Глава седьмая. ОДЕССА

I

Когда друзья Пушкина узнали, что небезызвестный граф М. С. Воронцов[576] назначен новороссийским и бессарабским генерал-губернатором, у них явилась мысль хлопотать о переводе Пушкина в Одессу. По этому поводу шла переписка между П. А. Вяземским и А. И. Тургеневым. Приятели энергично принялись за это дело. А. И. Тургенев спросил министра Нессельроде, у кого Пушкин должен теперь служить – у Воронцова или у Инзова. 15 июня 1823 года А. И. Тургенев писал П. А. Вяземскому: «Граф Нессельроде утвердил первого, а я присоветовал ему сказать о сем Воронцову. Сказано – сделано. Я после и сам два раза говорил Воронцову, истолковал ему Пушкина и что нужно для его спасения. Кажется, это пойдет на лад. Меценат, климат, море, исторические воспоминания – все есть; за талантом дело не станет, лишь бы не захлебнулся. Впрочем, я одного боюсь: тебя послали в Варшаву, откуда тебя выслали; Батюшкова – в Италию с ума сошел; что-то будет с Пушкиным?»

А. И. Тургенев как будто предчувствовал, что в Одессе с поэтом случится что-нибудь неладное. Предчувствия его оправдались: летом 1823 года Пушкин поселился в Одессе, а катастрофа разразилась летом 1824 года.

За этот год в жизни поэта случилось немало событий. Пушкин, покидая Кишинев, надеялся, что в Одессе он будет ближе к Европе. Его прельщало море, которое он всегда любил. Но, кажется, только одно море не разочаровало его, а сама одесская жизнь вызывала в нем впоследствии чувство горечи.

Здесь впервые Пушкин был оскорблен представителем правящей знати, титулованным богачом; здесь впервые он почувствовал те социальные и бытовые противоречия, которые поставили его в трудное и ложное положение; здесь облеченный властью граф Воронцов видел в нем «коллежского секретаря», а он «думал о себе что-то другое», – как поэт иронически писал А. И. Тургеневу накануне своей ссылки в Михайловское. В сущности, уже тогда, в 1824 году, начался тот конфликт Пушкина с правящей знатью, который привел его к роковому поединку и смерти. Граф Воронцов был первым по выражению Пушкина «придворным хамом» из числа многих его врагов.

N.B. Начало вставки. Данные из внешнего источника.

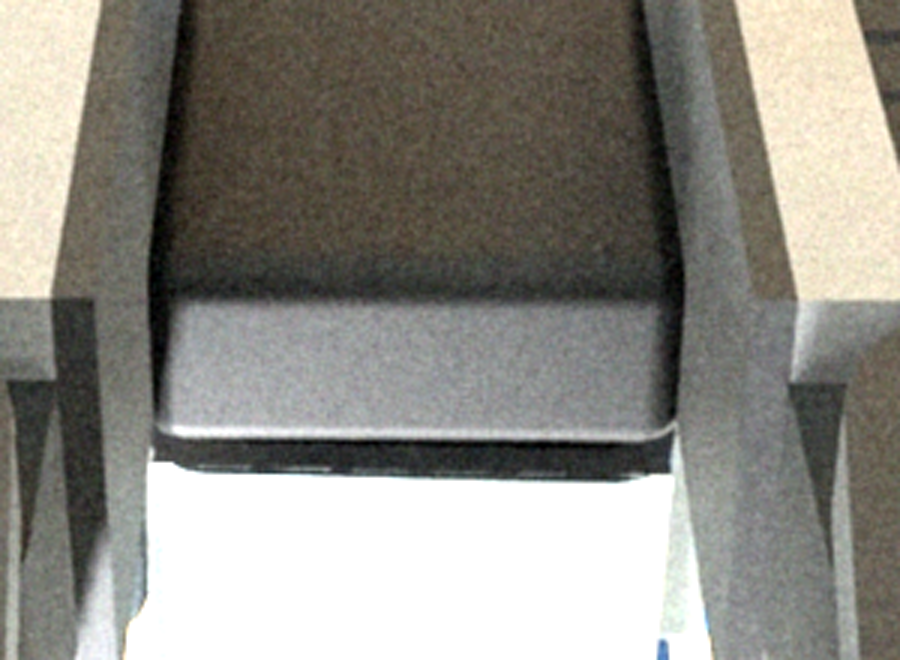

Но Пушкин, переехав на жительство в Одессу, еще не предчувствовал катастрофу и с живым любопытством наблюдал новый для него быт и новых людей.

Что представляла собою Одесса в двадцатых годах прошлого века? Это был город, небольшой по населению, пыльный летом, в невылазной грязи осенью, неустроенный, лишенный воды и садов и, однако, кипевший жизнью и напоминавший Европу своим говором и пестротою южной толпы. Рядом с жалкими домишками и пустырями воздвигались богатые дома и дворцы, уже молот «дробил каменья»[577], предназначенные для мостовой, в городском театре гастролировала итальянская опера. А главное, в Одессе был порт и шла оживленная торговля с Европой.

Здесь впервые Пушкин узнал представителей предприимчивой европейской буржуазии. Имена некоторых из них известны – Ризнич[578], Сикар[579], Рено[580] и др. В Одессе была и масонская ложа, куда входили иностранцы и русские. Греки, итальянцы, французы сидели в кафе и ресторанах, разгуливали по набережной и по главным улицам Дерибасовской и Ришельевской. Пушкин в «Путешествии Онегина» посвятил десять строф Одессе.

Он метко и точно зарисовал буржуазную Одессу, где «хлопотливо торг обильный свои подъемлет паруса…»

Там всё Европой дышит, веет.

Всё блещет югом и пестреет

Разнообразностью живой.

Язык Италии златой

Звучит по улице веселой,

Где ходит гордый славянин,

Француз, испанец, армянин,

И грек, и молдаван тяжелый,

И сын египетской земли,

Корсар в отставке, Морали.

Этот Морали[581] был, по-видимому, незаурядный человек, и Пушкин ценил его верность. Чопорные гостиные крупных одесских чиновников надоедали поэту. Липранди рассказывал, что после одного скучного обеда, зайдя к Пушкину, он застал его в самом веселом расположении духа, без сюртука, сидящим на коленях у мавра Али. Этот человек с красно-медным лицом, с черными блестящими глазами, и красной куртке, богато расшитой золотом, с пистолетами за широким поясом, был очень живописен. «Кто знает, может быть, мой дед с его предком были близкой родней. – сказал Пушкин, рекомендуя «бывшего корсара». – Это здесь мое единственное утешение…»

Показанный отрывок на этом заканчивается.